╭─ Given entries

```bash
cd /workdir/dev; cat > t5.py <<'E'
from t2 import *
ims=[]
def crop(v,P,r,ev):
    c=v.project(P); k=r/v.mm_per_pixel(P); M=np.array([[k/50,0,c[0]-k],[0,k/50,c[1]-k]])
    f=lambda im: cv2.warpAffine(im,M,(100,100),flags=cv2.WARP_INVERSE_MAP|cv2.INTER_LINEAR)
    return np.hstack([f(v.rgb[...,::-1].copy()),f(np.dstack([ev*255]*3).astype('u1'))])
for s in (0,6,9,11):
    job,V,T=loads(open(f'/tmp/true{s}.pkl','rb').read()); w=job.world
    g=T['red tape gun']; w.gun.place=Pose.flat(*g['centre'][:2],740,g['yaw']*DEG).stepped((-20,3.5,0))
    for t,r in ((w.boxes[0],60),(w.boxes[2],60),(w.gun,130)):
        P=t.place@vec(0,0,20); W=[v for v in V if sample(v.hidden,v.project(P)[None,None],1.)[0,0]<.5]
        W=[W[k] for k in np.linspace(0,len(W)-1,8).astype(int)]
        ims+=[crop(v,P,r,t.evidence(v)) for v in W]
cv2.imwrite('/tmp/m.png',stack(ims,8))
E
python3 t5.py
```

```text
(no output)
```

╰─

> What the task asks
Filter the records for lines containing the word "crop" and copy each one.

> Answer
def crop(v,P,r,ev):
        ims+=[crop(v,P,r,t.evidence(v)) for v in W]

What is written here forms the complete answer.